Clientes que preferem o serviço na hora estranham o procedimento num primeiro momento. “Contudo, de tão rápido que é, a pessoa mal sente os pés ficarem quentes”, tranquiliza Alemão. Um dos que experimentaram essa sensação foi o então juiz da Lava Jato, Sergio Moro, “que gostou muito do serviço quando foi atendido ali”, conta. Alemão também presta serviço para pessoas famosas que frequentam o tablado e “políticos safados”, como ele mesmo diz, sem citar nomes e sem rodeios. O engraxate orgulha-se de já ter cuidado dos sapatos de figuras de sucesso na década de 1970, como Agnaldo Timóteo e Odair José.
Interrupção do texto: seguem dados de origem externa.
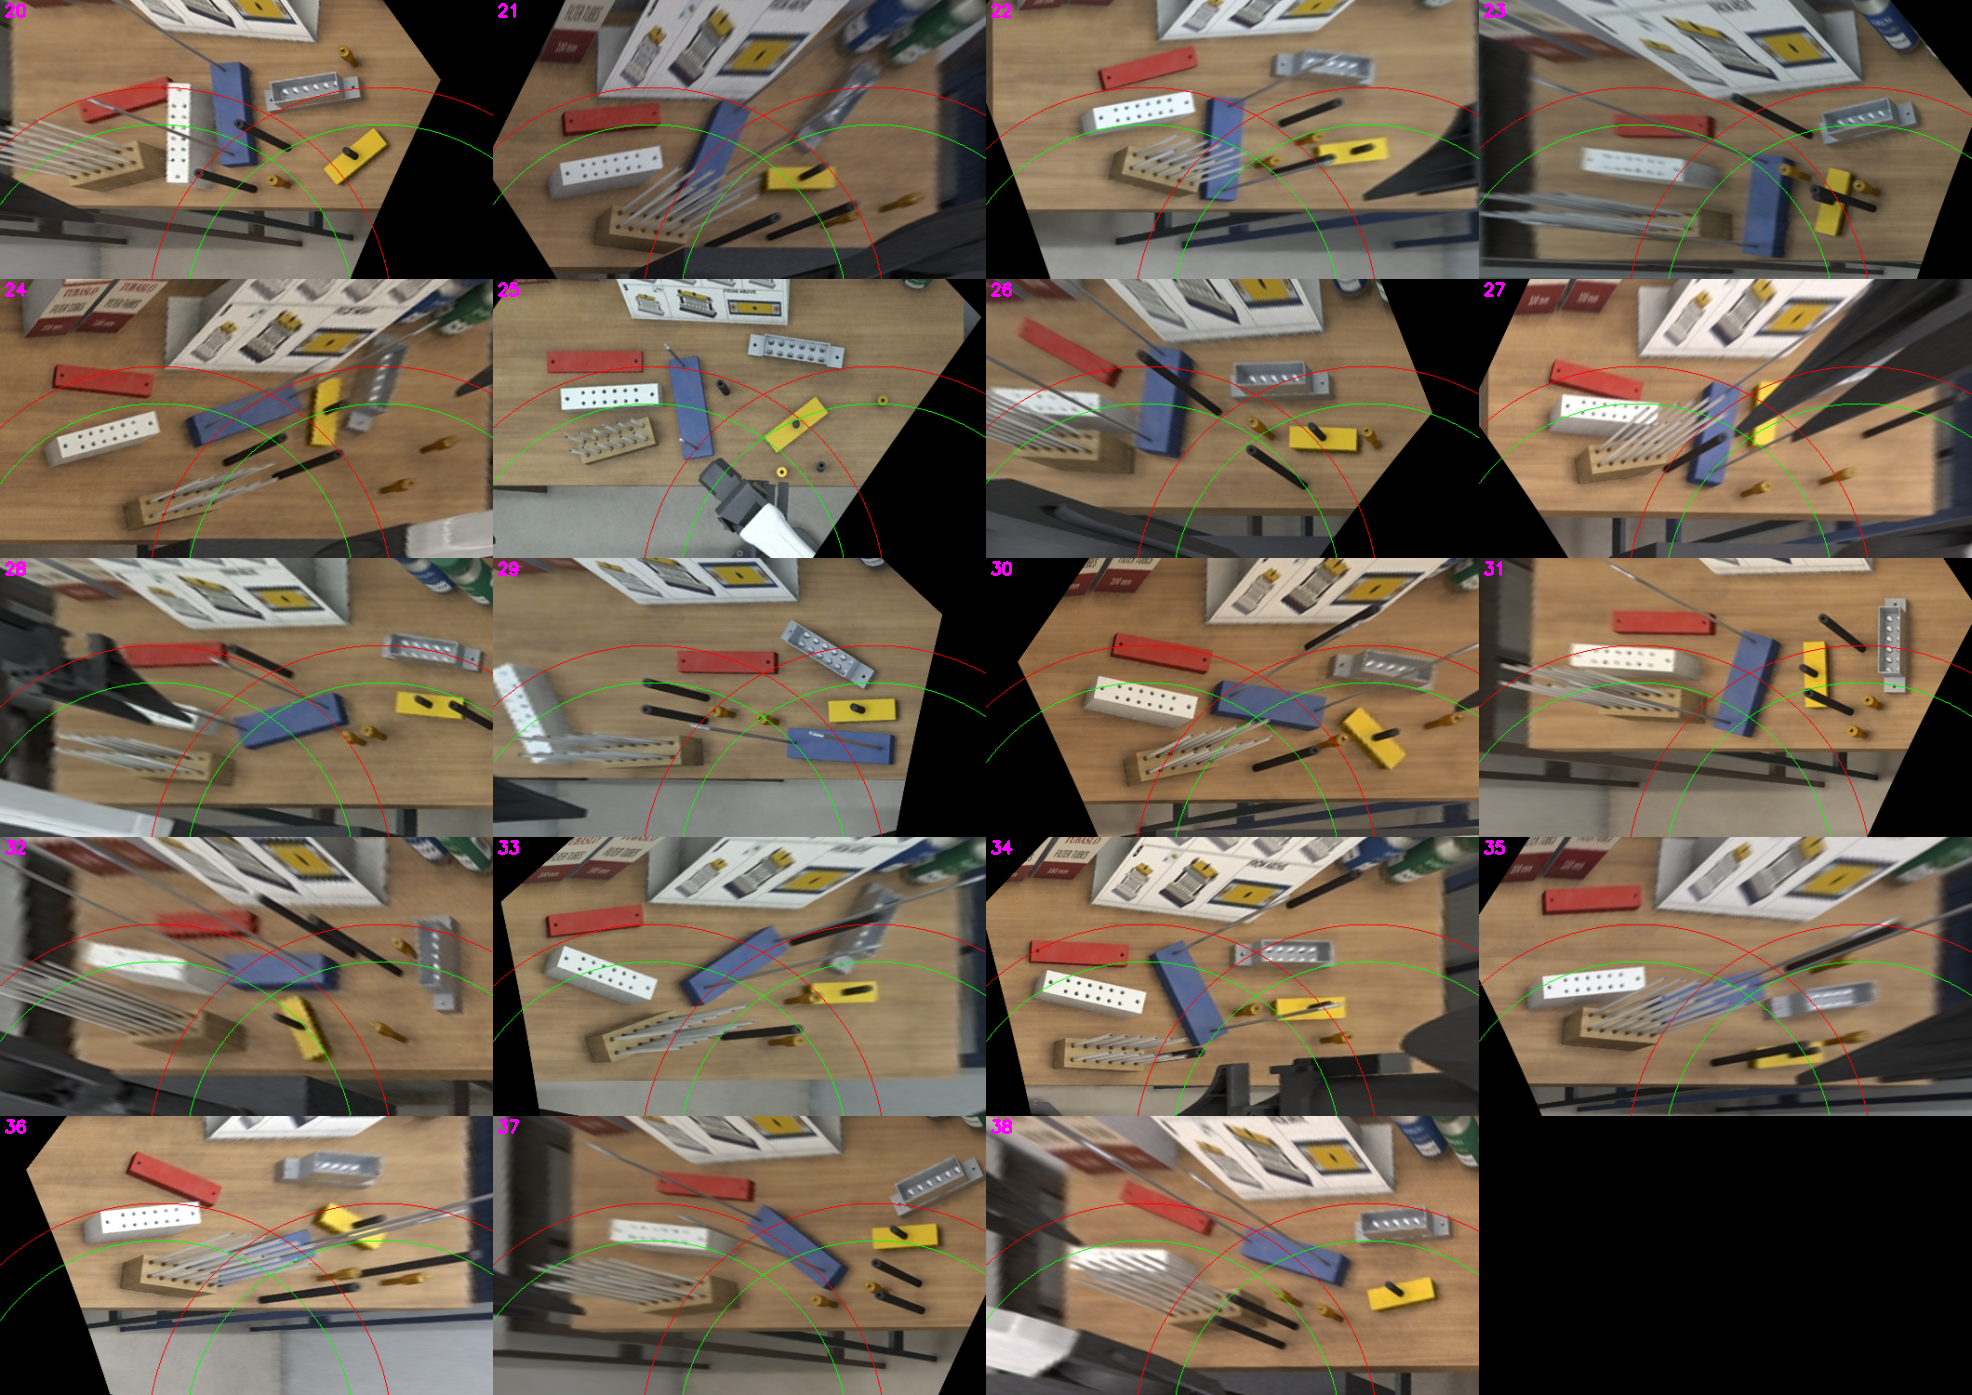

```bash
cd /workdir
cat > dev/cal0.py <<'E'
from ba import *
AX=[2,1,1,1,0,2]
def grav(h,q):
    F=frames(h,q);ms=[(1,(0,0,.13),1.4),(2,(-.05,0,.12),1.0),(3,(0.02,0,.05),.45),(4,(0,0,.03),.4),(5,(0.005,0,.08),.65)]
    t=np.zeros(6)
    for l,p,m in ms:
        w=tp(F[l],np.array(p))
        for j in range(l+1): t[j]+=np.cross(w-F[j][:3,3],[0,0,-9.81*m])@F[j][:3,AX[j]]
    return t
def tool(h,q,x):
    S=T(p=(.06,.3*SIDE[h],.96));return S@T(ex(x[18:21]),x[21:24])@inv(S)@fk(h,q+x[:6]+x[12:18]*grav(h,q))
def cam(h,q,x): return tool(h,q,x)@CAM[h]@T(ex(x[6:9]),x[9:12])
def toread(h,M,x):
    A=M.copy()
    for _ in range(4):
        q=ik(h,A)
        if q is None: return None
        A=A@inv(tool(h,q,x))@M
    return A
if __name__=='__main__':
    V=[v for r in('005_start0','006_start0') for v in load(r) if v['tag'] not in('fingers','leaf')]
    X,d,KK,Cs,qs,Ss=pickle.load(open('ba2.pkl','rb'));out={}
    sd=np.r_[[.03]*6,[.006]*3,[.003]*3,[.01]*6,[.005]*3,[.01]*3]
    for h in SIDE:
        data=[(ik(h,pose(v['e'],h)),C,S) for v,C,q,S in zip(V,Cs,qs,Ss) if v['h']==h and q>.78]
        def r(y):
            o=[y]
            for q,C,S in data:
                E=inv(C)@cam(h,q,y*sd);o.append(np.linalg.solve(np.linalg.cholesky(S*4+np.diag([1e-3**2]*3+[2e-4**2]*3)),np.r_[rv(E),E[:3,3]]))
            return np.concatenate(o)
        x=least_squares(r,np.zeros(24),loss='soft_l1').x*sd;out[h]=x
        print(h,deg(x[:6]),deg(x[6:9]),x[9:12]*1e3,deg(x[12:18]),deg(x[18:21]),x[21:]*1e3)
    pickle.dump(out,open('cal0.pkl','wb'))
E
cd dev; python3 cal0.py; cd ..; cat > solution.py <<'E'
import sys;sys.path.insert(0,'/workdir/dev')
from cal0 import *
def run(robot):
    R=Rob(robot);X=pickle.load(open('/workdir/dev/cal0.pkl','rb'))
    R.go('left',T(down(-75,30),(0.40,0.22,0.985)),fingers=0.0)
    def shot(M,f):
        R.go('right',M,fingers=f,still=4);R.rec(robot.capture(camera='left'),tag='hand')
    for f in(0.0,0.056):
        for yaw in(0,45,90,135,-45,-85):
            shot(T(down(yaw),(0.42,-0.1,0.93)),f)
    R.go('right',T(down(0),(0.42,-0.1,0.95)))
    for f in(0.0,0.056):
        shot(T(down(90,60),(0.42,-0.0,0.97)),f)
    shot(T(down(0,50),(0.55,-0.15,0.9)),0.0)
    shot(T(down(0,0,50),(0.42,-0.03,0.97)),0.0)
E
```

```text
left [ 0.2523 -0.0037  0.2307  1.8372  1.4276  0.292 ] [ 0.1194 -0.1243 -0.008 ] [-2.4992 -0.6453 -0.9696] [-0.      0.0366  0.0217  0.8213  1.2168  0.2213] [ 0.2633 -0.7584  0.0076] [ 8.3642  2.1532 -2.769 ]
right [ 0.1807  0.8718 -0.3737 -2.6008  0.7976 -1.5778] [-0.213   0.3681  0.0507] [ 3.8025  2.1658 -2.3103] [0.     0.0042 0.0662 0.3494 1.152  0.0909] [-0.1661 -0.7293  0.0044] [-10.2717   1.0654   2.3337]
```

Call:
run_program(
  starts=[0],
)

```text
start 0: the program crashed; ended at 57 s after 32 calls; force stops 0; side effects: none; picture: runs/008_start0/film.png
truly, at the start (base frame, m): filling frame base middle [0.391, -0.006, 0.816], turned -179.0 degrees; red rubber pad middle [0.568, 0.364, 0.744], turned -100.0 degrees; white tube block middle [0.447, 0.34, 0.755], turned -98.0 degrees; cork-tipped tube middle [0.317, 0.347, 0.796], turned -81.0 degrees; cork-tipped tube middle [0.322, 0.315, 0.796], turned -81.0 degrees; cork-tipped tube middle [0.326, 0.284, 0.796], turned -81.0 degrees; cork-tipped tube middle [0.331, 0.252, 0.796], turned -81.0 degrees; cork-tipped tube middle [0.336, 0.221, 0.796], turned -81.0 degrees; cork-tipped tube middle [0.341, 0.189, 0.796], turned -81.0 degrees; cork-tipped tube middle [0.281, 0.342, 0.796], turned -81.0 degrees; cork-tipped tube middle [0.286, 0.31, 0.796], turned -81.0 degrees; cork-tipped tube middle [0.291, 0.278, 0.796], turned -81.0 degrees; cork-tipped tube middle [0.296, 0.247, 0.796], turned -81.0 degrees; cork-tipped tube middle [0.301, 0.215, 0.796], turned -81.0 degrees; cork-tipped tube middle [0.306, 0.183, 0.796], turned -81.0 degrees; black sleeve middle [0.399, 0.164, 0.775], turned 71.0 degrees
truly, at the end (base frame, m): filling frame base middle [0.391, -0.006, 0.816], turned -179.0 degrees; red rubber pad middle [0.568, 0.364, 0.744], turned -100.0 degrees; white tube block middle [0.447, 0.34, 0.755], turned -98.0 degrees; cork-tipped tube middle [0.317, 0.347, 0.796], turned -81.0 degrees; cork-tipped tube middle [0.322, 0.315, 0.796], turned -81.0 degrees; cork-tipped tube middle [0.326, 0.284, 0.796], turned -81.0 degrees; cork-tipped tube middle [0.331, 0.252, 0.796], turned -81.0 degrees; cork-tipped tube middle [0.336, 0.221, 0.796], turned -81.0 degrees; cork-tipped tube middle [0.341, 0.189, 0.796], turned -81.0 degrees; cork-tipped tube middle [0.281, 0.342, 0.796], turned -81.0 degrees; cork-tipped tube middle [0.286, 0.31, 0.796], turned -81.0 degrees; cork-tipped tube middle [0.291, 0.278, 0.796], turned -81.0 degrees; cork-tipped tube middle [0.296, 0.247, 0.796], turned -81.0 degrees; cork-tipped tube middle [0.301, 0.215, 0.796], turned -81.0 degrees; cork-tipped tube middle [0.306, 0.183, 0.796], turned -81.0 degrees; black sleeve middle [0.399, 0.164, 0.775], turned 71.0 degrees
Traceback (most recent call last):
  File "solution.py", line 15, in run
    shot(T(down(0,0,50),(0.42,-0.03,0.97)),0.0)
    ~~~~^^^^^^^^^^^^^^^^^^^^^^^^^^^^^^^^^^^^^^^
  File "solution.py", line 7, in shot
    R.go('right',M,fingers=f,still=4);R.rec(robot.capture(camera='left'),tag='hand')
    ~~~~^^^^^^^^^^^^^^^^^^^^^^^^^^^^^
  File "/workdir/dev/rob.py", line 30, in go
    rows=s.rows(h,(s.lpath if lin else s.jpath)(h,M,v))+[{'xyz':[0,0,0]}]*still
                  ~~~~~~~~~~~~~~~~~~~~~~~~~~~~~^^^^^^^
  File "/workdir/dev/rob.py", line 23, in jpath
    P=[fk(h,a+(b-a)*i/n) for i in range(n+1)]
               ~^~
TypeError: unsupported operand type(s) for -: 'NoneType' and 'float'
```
Após “rejuvenescer” o couro, Alemão faz o filete do sapato, ao redor da sola, passando um pouco de graxa. Depois, hidrata, passa uma escova e coloca a mão na parte de dentro do calçado, para tirar o aspecto de “amassado”. Alemão aprendeu essas técnicas antes de se tornar engraxate, quando trabalhou num curtume (local onde ocorre o tratamento químico de couro cru ou pele animal) em uma fazenda, no Rio Grande do Sul. Alemão também restaura bolsas e já fez até sofás.

Sapato de couro, antes e depois | Foto: Cristyan Costa/Revista Oeste

Ele também já serviu como militar e teve uma banca de jornal. Mas se deu bem mesmo como engraxate. “Trabalho há muitos anos nesse ramo e vou morrer fazendo isso”, assegura. Para ele, “a vida é uma brincadeira” e é preciso aproveitá-la fazendo o que se gosta, “antes que ela acabe”.

Um artesão sob medida 

O alfaiate Alexandre Mirkai, ao lado do filho, na loja em Indianópolis, zona sul de São Paulo | Foto: Cristyan Costa/Revista Oeste

Tirar a medida do cliente, desenhar o modelo no papel, cortar o tecido e costurar na máquina e à mão, resume o alfaiate Alexandre Mirkai, sobre o processo de criação de um traje social. Aos 84 anos, ele atua há 60 nesse ofício, numa loja em Indianópolis, bairro da zona sul da capital paulista. O ateliê funciona no mesmo local desde 1961. Mirkai chega às 6 horas, uma hora antes dos funcionários, faz e serve o café da manhã. Depois, começa a cortar as peças e prepará-las para a costura. Só vai embora às 17h30.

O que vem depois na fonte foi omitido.